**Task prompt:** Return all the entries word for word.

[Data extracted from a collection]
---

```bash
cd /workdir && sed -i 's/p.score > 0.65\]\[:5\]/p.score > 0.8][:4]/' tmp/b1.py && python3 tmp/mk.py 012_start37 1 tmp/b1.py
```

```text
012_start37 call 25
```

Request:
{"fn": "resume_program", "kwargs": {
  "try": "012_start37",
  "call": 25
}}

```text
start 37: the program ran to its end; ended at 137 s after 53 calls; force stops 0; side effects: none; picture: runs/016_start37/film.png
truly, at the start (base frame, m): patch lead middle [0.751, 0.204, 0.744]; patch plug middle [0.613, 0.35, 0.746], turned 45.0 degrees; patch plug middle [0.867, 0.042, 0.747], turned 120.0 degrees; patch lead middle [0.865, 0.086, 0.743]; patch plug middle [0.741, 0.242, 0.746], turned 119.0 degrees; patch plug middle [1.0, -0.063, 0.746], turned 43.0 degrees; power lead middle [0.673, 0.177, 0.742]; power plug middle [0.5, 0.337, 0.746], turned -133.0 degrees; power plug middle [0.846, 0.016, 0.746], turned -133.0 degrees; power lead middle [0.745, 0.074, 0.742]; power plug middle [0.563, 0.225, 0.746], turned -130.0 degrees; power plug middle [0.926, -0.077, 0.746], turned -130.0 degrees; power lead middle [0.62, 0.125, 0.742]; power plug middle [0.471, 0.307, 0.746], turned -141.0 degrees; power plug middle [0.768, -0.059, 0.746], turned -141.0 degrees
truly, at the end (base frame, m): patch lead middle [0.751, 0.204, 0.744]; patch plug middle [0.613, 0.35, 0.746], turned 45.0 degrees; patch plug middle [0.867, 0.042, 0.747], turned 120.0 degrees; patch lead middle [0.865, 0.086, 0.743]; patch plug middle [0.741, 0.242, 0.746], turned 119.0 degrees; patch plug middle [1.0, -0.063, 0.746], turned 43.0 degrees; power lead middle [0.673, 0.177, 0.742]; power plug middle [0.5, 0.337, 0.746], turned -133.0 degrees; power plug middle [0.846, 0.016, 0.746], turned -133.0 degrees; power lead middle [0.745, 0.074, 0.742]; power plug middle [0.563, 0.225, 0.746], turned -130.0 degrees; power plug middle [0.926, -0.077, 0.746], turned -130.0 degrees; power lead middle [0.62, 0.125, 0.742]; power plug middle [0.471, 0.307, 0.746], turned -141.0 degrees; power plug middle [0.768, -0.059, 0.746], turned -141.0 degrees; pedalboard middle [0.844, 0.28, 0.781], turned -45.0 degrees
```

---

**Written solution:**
```bash
cd /workdir && sed -i 's/p.score > 0.65\]\[:5\]/p.score > 0.8][:4]/' tmp/b1.py && python3 tmp/mk.py 012_start37 1 tmp/b1.py
```

```text
012_start37 call 25
```

Request:
{"fn": "resume_program", "kwargs": {
  "try": "012_start37",
  "call": 25
}}

```text
start 37: the program ran to its end; ended at 137 s after 53 calls; force stops 0; side effects: none; picture: runs/016_start37/film.png
truly, at the start (base frame, m): patch lead middle [0.751, 0.204, 0.744]; patch plug middle [0.613, 0.35, 0.746], turned 45.0 degrees; patch plug middle [0.867, 0.042, 0.747], turned 120.0 degrees; patch lead middle [0.865, 0.086, 0.743]; patch plug middle [0.741, 0.242, 0.746], turned 119.0 degrees; patch plug middle [1.0, -0.063, 0.746], turned 43.0 degrees; power lead middle [0.673, 0.177, 0.742]; power plug middle [0.5, 0.337, 0.746], turned -133.0 degrees; power plug middle [0.846, 0.016, 0.746], turned -133.0 degrees; power lead middle [0.745, 0.074, 0.742]; power plug middle [0.563, 0.225, 0.746], turned -130.0 degrees; power plug middle [0.926, -0.077, 0.746], turned -130.0 degrees; power lead middle [0.62, 0.125, 0.742]; power plug middle [0.471, 0.307, 0.746], turned -141.0 degrees; power plug middle [0.768, -0.059, 0.746], turned -141.0 degrees
truly, at the end (base frame, m): patch lead middle [0.751, 0.204, 0.744]; patch plug middle [0.613, 0.35, 0.746], turned 45.0 degrees; patch plug middle [0.867, 0.042, 0.747], turned 120.0 degrees; patch lead middle [0.865, 0.086, 0.743]; patch plug middle [0.741, 0.242, 0.746], turned 119.0 degrees; patch plug middle [1.0, -0.063, 0.746], turned 43.0 degrees; power lead middle [0.673, 0.177, 0.742]; power plug middle [0.5, 0.337, 0.746], turned -133.0 degrees; power plug middle [0.846, 0.016, 0.746], turned -133.0 degrees; power lead middle [0.745, 0.074, 0.742]; power plug middle [0.563, 0.225, 0.746], turned -130.0 degrees; power plug middle [0.926, -0.077, 0.746], turned -130.0 degrees; power lead middle [0.62, 0.125, 0.742]; power plug middle [0.471, 0.307, 0.746], turned -141.0 degrees; power plug middle [0.768, -0.059, 0.746], turned -141.0 degrees; pedalboard middle [0.844, 0.28, 0.781], turned -45.0 degrees
```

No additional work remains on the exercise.